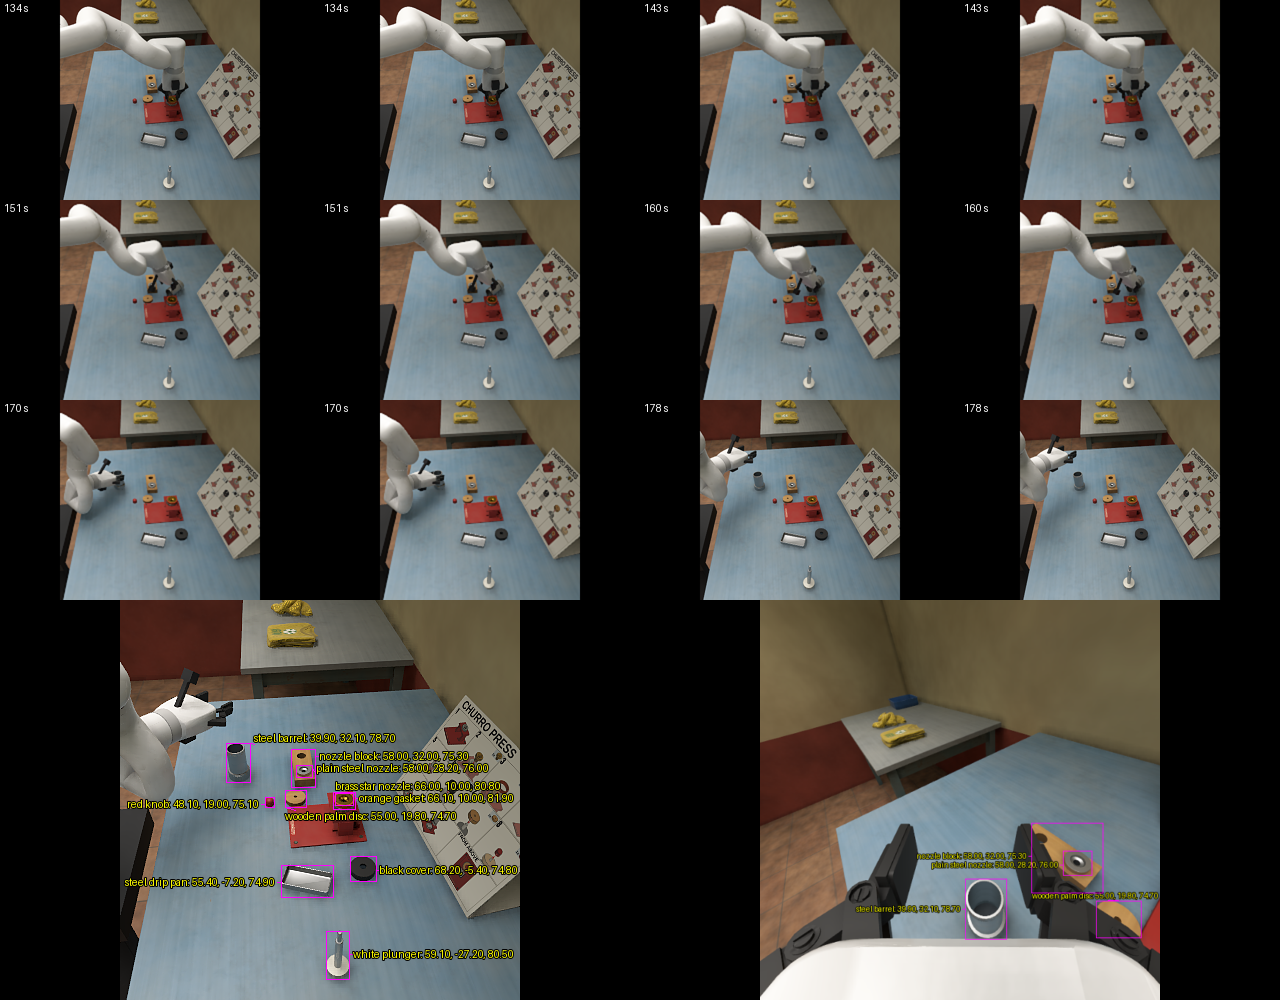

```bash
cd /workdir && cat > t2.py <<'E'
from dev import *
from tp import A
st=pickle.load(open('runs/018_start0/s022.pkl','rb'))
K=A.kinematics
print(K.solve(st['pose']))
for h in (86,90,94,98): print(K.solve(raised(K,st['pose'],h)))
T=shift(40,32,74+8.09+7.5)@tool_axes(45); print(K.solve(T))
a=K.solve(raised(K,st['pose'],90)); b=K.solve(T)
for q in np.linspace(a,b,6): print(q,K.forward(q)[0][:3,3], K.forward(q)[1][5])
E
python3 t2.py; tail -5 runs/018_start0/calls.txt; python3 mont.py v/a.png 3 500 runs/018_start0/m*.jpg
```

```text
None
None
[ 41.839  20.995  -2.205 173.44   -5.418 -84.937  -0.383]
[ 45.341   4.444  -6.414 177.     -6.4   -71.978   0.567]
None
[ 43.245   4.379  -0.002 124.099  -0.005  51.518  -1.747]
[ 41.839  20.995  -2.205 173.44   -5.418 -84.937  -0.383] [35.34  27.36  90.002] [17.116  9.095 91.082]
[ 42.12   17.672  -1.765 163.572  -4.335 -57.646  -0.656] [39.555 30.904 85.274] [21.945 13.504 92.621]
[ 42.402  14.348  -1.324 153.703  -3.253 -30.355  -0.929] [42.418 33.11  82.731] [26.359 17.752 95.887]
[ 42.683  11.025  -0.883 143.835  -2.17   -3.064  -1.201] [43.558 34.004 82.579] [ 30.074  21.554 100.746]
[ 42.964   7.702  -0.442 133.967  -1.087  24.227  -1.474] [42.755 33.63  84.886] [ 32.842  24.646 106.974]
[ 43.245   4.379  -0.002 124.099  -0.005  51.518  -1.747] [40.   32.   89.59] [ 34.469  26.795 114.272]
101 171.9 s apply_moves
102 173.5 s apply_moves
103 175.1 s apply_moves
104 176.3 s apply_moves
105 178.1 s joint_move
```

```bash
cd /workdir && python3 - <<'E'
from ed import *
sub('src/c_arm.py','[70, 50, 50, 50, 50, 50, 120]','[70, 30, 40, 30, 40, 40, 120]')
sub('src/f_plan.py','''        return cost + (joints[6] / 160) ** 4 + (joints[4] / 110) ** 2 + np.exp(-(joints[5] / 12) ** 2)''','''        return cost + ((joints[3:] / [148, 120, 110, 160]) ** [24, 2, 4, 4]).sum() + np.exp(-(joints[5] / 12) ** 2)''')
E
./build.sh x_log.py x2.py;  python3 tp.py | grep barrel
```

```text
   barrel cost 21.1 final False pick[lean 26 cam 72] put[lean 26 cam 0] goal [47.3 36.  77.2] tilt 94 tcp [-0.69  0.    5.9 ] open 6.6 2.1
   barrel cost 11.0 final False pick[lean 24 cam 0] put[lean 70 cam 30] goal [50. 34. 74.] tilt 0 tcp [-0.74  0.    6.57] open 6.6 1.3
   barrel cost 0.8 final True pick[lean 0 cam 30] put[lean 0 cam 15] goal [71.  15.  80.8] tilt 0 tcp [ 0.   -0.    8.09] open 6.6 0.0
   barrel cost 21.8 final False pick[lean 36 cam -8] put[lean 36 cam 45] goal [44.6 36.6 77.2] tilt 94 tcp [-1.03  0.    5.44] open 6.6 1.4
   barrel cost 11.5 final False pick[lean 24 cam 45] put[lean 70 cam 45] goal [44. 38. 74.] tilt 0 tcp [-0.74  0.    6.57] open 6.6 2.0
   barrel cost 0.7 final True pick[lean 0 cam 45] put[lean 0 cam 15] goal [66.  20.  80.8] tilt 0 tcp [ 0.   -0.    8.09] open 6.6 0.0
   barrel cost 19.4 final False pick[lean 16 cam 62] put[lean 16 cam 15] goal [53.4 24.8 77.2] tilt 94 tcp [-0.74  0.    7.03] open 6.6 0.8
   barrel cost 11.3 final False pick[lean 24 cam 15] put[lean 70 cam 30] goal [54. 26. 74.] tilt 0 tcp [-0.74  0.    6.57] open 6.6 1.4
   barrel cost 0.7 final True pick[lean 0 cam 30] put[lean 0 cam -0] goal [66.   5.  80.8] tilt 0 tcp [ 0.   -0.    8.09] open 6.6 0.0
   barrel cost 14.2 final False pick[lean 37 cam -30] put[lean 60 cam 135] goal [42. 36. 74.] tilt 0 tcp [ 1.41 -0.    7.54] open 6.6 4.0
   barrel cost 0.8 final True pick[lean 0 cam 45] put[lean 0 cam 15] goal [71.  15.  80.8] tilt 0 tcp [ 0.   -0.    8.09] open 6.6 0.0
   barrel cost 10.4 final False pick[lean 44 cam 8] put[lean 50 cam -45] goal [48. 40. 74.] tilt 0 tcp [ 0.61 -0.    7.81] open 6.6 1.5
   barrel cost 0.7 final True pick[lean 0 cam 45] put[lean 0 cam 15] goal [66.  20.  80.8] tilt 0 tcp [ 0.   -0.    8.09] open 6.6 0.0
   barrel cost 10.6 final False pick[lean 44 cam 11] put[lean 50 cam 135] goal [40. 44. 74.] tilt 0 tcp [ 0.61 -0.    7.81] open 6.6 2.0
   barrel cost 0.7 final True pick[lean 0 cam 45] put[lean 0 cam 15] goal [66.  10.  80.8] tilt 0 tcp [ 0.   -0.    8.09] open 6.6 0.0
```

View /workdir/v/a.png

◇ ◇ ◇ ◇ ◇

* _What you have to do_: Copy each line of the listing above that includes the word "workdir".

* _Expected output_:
cd /workdir && cat > t2.py <<'E'
cd /workdir && python3 - <<'E'
View /workdir/v/a.png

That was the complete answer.